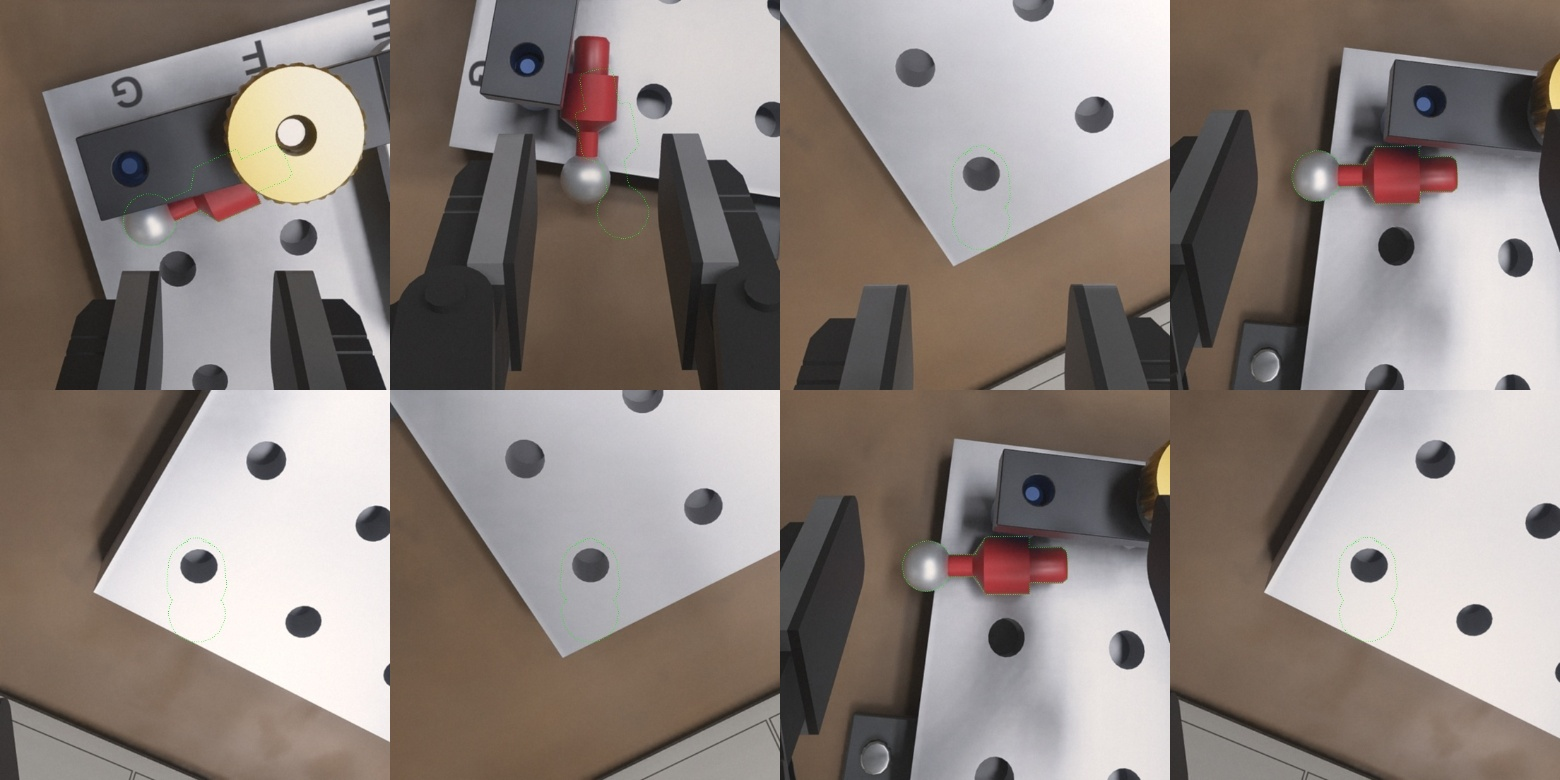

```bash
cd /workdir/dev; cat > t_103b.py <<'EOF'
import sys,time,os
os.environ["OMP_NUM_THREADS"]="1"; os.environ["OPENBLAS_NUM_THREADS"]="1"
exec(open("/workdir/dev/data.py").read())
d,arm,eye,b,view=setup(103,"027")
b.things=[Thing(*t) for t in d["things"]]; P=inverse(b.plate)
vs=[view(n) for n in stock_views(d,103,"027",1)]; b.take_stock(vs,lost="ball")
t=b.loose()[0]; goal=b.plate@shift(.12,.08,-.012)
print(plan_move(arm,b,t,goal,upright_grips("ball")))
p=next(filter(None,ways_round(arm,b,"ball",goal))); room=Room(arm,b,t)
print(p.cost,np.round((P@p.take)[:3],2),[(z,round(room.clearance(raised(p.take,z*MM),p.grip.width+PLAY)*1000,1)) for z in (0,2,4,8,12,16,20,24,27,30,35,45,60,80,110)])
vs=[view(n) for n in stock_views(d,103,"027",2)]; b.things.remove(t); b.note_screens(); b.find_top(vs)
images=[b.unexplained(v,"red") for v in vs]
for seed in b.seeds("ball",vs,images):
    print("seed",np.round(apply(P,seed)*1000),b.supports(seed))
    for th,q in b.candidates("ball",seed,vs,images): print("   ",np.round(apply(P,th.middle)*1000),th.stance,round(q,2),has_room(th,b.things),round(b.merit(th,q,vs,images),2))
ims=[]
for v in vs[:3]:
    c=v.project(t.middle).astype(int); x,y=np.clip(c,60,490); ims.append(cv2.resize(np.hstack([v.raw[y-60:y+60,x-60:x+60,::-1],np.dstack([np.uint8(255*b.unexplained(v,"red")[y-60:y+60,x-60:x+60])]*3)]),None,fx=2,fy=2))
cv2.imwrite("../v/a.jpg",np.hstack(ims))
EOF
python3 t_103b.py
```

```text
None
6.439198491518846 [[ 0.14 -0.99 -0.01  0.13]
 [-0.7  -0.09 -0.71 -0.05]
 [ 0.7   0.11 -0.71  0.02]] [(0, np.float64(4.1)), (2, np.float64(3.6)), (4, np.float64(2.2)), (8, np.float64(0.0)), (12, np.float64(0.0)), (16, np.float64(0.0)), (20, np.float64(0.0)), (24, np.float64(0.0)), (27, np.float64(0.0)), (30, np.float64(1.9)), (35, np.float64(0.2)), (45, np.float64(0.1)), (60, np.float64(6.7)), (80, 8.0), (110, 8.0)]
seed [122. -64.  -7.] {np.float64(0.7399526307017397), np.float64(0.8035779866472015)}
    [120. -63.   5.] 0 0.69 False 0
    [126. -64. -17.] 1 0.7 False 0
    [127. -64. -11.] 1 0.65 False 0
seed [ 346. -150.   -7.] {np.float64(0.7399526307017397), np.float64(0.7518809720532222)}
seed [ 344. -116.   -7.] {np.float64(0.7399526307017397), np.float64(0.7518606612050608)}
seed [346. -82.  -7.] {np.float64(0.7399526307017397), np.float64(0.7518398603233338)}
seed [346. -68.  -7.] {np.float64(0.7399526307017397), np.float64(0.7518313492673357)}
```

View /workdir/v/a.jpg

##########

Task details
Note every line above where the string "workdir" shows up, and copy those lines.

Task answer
cd /workdir/dev; cat > t_103b.py <<'EOF'
exec(open("/workdir/dev/data.py").read())
View /workdir/v/a.jpg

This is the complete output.